Yesterday I started on a rather convoluted topic, but hopefully if you wrapped your head around what a layer does to the inputs it receives, then today’s post should be easier to understand. Here was the output of the layer from yesterday’s example.

N1N2N3N4N5
Output0.620.4550.9750.180.125

What we’d like to do is pass these values to a new layer. Recall that each layer has neurons with weights and biases, like knobs on a large machine. Passing these values to a new layer would allow even finer control over the effect the network has on the inputs. Deciding how many layers is a whole other topic, but for now we can just assume that two layers will be better than one. In fact, two layers between the first input and the final output is pretty much required for reasons I’ll try to explain right now.

We can’t simply pass these inputs along to a new layer, or to the final output layer. As stated yesterday, the function these neurons apply to their inputs is this:

output = inputs x weights + bias

This is identical to the equation of a line.

y = mx + b

Where the weights determine the slope of the output line (m), and the bias determines the intercept of the line (b). Currently, all our neural network can do is take inputs and turn them into lines. No matter how many layers we stack up on top of each other, the output will always look like a line because all we are doing is multiplying previous inputs by a new slope. Most data in the real world does not have a perfectly linear relationship.

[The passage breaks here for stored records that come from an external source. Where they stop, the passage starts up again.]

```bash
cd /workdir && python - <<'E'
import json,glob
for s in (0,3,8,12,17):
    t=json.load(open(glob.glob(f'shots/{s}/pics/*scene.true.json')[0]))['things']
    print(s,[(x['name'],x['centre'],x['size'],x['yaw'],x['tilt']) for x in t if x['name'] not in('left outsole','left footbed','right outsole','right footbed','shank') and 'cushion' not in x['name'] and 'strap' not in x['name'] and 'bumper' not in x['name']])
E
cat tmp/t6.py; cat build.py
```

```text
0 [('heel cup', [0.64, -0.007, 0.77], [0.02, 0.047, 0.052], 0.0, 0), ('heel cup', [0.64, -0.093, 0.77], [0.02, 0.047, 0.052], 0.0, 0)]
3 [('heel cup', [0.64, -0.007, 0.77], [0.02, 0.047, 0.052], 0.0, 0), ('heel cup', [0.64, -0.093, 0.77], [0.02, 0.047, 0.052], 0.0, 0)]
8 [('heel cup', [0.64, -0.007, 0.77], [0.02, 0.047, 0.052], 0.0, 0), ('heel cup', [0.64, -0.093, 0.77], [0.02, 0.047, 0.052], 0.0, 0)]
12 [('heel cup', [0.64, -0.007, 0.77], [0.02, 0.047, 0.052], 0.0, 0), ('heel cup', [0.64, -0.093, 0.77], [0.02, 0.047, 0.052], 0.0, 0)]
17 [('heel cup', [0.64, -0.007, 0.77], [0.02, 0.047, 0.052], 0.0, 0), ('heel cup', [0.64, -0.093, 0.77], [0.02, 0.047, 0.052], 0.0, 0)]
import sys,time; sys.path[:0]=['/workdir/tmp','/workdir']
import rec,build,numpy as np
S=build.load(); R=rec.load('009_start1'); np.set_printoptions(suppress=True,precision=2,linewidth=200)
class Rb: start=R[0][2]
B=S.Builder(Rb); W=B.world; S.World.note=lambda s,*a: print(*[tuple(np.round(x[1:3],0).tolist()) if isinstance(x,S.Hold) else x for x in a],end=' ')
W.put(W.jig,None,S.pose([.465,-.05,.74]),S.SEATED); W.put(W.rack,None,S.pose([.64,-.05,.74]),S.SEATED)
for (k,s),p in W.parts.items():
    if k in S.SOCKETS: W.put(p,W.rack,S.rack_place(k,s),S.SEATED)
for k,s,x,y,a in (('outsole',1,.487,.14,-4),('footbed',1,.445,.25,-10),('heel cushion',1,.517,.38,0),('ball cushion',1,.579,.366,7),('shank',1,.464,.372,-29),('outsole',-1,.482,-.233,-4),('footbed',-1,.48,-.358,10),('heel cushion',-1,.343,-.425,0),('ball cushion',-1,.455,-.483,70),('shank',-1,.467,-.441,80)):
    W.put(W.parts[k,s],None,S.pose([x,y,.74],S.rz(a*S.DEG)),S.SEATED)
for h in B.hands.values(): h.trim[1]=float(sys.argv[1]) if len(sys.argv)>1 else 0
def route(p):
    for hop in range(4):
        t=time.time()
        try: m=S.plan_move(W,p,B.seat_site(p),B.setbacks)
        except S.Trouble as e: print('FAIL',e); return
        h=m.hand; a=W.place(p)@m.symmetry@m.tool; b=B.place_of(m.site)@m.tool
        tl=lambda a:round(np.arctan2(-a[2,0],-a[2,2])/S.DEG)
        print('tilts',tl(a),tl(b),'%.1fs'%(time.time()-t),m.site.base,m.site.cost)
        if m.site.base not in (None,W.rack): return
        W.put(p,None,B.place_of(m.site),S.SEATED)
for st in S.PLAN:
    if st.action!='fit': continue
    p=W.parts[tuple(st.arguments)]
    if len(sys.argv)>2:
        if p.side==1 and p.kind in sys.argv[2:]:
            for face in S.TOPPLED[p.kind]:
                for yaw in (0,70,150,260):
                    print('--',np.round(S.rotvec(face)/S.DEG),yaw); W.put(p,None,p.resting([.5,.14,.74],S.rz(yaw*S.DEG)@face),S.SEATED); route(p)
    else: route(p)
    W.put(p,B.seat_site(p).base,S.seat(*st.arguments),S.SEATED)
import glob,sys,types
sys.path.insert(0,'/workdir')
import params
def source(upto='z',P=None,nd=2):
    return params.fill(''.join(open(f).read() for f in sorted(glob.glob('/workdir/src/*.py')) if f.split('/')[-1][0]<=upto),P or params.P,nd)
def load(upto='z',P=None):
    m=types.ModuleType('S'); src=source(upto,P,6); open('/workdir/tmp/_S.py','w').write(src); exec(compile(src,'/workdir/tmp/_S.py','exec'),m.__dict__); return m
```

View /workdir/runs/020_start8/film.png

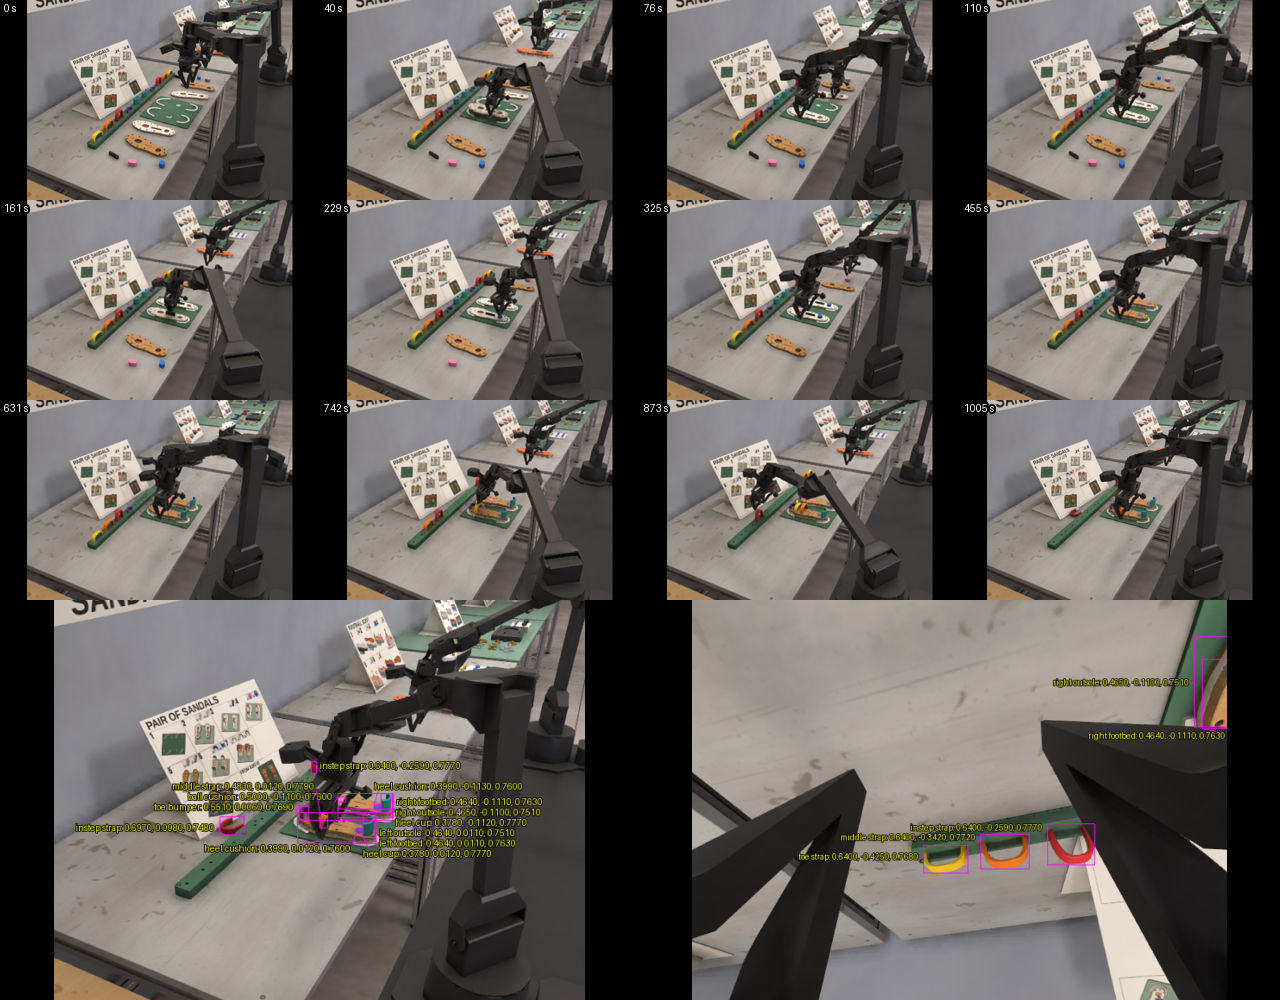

The whole thing is useless! That is, if we leave it as is. To solve this, the linearity of the system must be broken. There needs to be a way to introduce curves or kinks into these lines. What if we could have a neuron or a couple of neurons only define one section of a line? Then we could make a curve that’s just a bunch of tiny line segments. We might then say that some neurons are active for certain inputs. I.E any given neuron can only contribute to the line when we want them to. This is exactly what an activation function achieves.

An activation function sits between layers of neurons and decides which neurons will get to play their part. It’s part of the picture that’s missing from diagrams like these:

In fact I couldn’t find a single diagram that indicates the existence of an activation function between neurons. They’re such an integral part of these networks it’s kinda hard to believe nobody includes them in the diagram.

Anyway here’s a visual for how they work.

First we just start with a line. If we take the input and our entire neural network was active at the same time, we’d get something like this:

Those sliders, w1 and b1 determine the slope and position of the line. Those could be just one weight, or they could be every weight and bias added together. If every neuron is always active, all the neurons’ weights and biases will end up multiplied or added to the final output. That’s why we’ll always get a line (or at least, a representation of a linear relationship) without any activation function.

Changing weight:

Changing bias:

Today we’ll be looking at the rectified linear or ReLI activation function. All it does is cut a line off where it’s output is not greater than 0. This is enough to break linearity and allow us to make some more interesting shapes.

This next line is what happens when the activation function is applied it’s active where the original input is between 0 and infinity.

Notice these aren’t completely new lines, I’m taking the output of the previous function and doing new operations to it, just like the neural network will.

Now what if I want a line that’s active only over a constrained area like we talked about before? I need to do a few operations. First I’ll pass the output of the activation function to a new neuron, and use the weight and bias to set some limits.

Then I have to pass this to another activation function.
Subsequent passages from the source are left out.